One way to circumvent the glasses and truly add a fourth dimension is with live actors, but the ride or theater must have a high capacity to justify the cost. “BORG Invasion 4-D” and “Termina­tor 2: 3-D” (Universal Orlando) both integrate live actors into the show. “I think they’re great, but the execution has to be well done,” declares Magpuri. “If you do it with voice-overs so the actors only have to play out the motions, then it’s better because it con­sistently maintains the quality from show to show, actor to actor.”
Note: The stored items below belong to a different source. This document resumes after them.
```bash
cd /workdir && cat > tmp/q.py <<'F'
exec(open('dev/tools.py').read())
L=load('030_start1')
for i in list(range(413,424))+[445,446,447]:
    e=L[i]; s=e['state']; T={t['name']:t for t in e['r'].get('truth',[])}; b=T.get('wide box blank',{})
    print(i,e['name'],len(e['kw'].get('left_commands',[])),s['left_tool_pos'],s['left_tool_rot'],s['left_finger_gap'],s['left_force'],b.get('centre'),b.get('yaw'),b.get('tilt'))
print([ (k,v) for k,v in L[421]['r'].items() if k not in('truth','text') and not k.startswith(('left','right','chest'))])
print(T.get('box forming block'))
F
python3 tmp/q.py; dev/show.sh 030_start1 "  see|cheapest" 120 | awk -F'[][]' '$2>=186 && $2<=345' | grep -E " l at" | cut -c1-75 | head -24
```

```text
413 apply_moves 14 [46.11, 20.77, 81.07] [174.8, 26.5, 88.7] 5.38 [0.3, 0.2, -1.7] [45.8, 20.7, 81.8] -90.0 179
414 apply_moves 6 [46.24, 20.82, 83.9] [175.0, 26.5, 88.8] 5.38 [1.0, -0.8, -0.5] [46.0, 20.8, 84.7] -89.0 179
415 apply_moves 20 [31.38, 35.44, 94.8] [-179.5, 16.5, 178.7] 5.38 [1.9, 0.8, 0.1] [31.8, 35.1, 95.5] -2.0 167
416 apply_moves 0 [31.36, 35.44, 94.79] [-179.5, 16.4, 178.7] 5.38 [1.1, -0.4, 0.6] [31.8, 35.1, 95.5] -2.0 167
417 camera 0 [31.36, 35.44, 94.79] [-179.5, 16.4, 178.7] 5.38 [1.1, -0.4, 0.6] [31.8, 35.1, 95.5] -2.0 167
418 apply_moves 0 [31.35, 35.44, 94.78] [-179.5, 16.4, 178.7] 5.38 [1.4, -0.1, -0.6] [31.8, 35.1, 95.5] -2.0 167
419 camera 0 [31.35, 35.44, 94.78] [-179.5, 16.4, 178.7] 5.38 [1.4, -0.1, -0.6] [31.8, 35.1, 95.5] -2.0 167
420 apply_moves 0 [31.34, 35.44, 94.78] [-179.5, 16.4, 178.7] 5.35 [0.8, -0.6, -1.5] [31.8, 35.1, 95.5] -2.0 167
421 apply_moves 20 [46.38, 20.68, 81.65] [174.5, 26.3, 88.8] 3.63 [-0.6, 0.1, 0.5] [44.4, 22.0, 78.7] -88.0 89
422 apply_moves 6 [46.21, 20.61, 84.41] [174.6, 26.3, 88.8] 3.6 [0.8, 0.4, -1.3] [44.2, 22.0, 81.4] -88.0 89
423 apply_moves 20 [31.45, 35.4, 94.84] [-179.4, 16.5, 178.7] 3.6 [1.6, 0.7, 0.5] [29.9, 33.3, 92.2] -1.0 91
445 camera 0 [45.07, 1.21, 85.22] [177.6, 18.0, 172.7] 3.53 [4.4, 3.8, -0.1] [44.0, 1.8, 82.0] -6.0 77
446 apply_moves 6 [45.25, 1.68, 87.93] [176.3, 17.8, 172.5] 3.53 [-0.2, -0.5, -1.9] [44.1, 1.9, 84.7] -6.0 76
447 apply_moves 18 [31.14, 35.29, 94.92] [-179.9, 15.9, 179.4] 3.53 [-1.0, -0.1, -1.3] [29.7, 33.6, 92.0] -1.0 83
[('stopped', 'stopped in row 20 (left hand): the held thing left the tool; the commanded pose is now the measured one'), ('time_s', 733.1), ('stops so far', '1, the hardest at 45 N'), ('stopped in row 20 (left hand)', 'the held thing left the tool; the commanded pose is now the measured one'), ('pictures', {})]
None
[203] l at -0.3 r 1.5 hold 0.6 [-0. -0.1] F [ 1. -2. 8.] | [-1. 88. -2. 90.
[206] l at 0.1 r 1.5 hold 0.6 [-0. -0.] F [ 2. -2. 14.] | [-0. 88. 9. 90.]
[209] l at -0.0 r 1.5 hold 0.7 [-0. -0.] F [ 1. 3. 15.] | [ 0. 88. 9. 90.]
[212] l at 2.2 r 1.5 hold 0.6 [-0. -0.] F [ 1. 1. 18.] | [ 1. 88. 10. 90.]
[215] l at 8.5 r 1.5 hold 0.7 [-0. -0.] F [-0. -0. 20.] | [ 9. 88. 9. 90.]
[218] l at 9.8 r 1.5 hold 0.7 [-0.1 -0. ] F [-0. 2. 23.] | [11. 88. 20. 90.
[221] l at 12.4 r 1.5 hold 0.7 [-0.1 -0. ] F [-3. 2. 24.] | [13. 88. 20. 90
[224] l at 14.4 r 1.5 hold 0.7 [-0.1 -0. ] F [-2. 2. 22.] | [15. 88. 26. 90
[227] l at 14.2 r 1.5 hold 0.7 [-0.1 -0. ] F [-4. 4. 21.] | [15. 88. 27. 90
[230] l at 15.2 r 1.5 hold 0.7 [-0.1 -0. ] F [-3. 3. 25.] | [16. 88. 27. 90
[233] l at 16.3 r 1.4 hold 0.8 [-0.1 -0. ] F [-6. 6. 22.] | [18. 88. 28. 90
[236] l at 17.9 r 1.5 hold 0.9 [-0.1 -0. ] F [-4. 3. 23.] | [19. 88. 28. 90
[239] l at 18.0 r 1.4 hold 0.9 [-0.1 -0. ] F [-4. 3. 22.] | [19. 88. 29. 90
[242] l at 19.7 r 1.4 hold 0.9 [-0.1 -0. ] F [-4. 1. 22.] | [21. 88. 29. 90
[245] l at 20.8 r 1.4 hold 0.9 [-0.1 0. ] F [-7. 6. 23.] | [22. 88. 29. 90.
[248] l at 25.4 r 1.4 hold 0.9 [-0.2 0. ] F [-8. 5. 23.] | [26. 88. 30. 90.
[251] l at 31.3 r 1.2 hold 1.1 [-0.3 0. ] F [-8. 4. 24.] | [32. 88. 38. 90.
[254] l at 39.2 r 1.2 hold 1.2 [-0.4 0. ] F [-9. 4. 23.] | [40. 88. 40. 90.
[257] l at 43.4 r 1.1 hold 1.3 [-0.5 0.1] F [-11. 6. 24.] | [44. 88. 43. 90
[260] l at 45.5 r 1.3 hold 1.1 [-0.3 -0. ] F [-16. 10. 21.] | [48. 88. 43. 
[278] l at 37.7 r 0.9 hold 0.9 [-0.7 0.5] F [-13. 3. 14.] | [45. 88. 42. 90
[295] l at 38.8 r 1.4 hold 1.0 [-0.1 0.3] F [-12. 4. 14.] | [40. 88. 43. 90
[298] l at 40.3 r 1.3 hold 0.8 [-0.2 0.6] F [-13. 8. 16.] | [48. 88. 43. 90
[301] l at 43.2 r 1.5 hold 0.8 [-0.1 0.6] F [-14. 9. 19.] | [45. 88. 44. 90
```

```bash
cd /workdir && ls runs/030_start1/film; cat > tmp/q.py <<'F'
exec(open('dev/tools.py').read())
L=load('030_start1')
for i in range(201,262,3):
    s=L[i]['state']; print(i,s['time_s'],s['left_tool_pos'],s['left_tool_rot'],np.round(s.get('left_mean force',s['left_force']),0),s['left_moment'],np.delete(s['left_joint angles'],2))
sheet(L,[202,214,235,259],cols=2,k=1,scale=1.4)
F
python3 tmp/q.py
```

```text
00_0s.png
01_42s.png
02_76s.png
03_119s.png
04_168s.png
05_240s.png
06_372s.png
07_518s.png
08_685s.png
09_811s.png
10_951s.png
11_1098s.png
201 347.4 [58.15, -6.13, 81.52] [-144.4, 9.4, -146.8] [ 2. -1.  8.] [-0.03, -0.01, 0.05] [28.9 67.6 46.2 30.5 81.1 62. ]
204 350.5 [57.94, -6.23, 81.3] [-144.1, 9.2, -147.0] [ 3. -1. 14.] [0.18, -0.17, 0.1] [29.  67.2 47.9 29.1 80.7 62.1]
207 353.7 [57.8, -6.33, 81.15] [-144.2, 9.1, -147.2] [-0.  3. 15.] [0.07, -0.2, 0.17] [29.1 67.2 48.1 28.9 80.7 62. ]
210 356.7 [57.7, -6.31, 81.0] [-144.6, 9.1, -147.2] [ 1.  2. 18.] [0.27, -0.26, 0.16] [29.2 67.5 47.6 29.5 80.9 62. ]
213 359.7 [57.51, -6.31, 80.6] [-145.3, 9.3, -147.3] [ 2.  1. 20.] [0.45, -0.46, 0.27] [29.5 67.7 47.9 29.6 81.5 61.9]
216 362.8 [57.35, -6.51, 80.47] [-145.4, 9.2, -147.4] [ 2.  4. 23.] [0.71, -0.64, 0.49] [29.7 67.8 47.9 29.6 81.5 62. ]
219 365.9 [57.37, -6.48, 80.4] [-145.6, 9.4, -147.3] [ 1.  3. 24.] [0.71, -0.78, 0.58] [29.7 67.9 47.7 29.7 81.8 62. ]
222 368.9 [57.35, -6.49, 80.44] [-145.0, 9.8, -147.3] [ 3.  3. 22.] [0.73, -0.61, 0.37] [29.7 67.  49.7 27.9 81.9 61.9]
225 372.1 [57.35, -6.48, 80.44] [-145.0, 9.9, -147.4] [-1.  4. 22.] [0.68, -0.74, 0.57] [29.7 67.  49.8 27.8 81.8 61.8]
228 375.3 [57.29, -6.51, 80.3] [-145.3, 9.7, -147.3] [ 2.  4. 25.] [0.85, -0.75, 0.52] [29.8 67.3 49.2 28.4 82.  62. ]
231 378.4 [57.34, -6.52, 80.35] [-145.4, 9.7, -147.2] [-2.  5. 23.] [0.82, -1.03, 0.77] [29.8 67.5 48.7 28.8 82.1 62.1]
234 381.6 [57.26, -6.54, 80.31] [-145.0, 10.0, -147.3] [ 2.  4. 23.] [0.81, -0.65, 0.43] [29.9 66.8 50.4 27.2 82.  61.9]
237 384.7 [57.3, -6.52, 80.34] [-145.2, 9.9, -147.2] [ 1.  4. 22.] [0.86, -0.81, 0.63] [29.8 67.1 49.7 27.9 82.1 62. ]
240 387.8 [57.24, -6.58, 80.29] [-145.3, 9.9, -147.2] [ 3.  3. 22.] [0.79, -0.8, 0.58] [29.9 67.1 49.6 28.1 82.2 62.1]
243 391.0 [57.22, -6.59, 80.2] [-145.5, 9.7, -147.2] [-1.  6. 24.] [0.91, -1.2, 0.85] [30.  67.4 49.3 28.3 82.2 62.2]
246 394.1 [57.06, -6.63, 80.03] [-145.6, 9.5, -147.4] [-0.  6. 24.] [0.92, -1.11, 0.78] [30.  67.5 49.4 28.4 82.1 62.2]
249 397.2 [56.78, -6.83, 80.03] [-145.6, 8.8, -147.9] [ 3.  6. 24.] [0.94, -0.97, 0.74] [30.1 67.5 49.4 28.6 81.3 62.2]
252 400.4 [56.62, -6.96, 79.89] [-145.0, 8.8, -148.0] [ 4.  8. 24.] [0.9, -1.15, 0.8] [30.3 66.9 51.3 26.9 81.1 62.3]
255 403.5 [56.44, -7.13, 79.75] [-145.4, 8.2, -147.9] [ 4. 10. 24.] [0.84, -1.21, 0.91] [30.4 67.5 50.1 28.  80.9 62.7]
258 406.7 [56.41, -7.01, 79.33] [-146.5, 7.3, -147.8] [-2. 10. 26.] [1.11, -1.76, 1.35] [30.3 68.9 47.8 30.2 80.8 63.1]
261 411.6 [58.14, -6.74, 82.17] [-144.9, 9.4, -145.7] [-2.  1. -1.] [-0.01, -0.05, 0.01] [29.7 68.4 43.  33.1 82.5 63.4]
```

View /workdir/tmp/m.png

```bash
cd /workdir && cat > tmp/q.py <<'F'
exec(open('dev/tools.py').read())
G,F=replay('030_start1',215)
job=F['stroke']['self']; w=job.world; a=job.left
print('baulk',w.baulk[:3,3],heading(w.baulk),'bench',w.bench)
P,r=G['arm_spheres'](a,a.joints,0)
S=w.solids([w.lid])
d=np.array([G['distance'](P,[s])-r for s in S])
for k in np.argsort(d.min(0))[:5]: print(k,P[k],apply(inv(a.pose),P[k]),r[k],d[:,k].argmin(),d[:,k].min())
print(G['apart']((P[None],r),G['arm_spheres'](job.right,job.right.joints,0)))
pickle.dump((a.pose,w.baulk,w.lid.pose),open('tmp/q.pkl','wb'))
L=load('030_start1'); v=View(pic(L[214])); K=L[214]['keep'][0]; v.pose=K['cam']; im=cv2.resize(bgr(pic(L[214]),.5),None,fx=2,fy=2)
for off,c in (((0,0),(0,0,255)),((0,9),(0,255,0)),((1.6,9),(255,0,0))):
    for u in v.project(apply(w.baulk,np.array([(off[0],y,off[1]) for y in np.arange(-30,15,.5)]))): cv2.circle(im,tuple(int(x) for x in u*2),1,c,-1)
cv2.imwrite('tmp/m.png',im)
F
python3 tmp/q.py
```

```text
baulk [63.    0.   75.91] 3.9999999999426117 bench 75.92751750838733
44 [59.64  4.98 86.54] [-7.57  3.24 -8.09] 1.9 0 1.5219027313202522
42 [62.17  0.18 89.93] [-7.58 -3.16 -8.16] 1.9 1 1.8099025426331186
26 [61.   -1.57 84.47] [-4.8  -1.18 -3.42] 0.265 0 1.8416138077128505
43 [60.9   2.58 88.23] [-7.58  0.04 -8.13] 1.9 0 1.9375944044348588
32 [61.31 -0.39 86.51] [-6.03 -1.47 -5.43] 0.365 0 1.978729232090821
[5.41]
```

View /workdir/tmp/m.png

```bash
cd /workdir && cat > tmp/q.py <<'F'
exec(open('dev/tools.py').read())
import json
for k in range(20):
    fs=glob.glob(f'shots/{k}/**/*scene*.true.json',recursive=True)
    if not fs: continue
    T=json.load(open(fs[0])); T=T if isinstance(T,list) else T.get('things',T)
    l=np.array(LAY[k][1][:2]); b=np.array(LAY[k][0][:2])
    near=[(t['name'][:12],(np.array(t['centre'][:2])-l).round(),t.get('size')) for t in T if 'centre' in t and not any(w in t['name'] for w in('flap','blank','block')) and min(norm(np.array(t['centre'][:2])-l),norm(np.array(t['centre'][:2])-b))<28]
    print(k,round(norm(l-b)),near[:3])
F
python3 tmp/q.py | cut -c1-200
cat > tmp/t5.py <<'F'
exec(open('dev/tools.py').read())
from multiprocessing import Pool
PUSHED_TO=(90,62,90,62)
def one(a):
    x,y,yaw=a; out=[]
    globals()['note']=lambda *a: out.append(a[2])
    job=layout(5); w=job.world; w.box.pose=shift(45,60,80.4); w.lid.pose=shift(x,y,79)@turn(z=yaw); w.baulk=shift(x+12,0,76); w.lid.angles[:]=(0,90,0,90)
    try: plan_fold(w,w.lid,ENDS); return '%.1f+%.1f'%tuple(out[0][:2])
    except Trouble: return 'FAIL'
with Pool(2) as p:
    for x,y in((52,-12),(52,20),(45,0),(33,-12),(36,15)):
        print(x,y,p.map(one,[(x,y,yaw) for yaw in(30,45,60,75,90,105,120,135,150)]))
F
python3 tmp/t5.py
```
Bringing a technology as complex as 4-D to its current state has not been without growing pains and challenges. Needham recalls a particular instance when the complex technologies created a bit of a gaffe. “We opened up a lovely 4-D museum called Science North in Sudbury, Canada, and because they were so proud, they invited Ontario’s Minister of Culture, who came in an expensive bright red suit,” recalls Need­ham. “We hadn’t quite finished adjust­ing all the 4-D—we’d worked all night—and got to this scene where there’s a great splash. Well, the minister leapt out of the seat because she was pretty well drenched!”

Giles agrees that adjusting and coordinating all the effects of 4-D attractions is a tall order: “Getting everything to work together is the biggest challenge. You’ve got video, audio, and all the many effects that have to be synchronized.”  

What’s Ahead
As exciting as the recent developments in 4-D have been, there are some exhil­arating possibilities on the horizon. Needham sees another generation of 4­D seats coming in one to three years that can be individually programmed, and Giles envisions 3-D being filmed with a single camera. Falcon’s Treehouse is working on a cutting-edge delivery sys­tem that will allow them to do away with 3-D glasses, according to Magpuri.

Threshold Entertainment has several things in the works. “We’ve submitted for patent a process for infinite-focus 3-D,” Johnsen says. “Formerly with 3-D, when they poked a stick at you, the end of the stick was the only thing in focus. But now people can look around and focus on everything else. Also, holographic sound projections—highly directionable and scalable. Finally, we’re close to developing a cell processor that allows us to do real-time reactive 4-D attractions and that will lead to multi-instance reactive stuff where you can actually interact between multiple locations within one attraction, or multiple locations across a country or even the world.”